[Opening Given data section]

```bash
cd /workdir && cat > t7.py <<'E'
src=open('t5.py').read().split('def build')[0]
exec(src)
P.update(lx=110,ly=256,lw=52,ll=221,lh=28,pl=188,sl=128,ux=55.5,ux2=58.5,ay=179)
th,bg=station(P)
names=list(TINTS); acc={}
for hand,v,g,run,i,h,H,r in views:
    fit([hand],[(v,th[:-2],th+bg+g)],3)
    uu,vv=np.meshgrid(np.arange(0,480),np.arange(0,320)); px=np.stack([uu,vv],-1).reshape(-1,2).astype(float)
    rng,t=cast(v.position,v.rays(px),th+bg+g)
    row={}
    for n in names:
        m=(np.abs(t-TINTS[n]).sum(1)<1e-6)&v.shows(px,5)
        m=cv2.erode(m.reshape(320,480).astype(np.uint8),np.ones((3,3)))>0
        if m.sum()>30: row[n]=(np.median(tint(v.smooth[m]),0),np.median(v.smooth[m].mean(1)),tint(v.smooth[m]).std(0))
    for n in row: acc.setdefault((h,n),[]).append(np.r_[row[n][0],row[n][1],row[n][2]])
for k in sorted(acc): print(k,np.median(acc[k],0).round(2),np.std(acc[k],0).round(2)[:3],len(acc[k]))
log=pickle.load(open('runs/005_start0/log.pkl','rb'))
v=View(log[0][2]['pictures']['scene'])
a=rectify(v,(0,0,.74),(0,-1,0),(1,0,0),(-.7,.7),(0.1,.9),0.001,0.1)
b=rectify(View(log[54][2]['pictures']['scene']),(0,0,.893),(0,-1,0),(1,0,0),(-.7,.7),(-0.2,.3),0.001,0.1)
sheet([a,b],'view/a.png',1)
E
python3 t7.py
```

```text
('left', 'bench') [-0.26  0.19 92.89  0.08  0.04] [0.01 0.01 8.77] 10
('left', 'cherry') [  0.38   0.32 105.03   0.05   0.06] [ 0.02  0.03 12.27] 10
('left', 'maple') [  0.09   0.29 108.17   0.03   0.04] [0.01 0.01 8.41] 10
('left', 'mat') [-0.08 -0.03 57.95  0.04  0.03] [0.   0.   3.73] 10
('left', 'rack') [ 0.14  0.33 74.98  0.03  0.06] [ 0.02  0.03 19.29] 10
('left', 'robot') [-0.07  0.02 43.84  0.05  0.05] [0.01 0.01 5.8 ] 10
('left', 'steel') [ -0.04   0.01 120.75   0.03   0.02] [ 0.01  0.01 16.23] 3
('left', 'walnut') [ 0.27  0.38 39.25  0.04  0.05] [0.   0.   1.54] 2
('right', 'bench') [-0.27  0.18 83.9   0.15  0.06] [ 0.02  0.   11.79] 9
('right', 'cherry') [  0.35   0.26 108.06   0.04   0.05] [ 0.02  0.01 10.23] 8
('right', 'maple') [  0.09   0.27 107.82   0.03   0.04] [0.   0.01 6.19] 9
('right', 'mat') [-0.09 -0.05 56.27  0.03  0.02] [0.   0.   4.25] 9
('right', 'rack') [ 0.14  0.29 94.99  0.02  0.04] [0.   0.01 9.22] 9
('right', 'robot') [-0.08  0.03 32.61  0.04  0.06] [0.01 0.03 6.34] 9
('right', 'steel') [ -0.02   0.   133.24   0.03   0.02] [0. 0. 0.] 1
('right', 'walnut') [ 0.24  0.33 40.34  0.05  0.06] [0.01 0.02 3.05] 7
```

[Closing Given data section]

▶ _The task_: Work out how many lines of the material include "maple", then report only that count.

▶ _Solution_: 2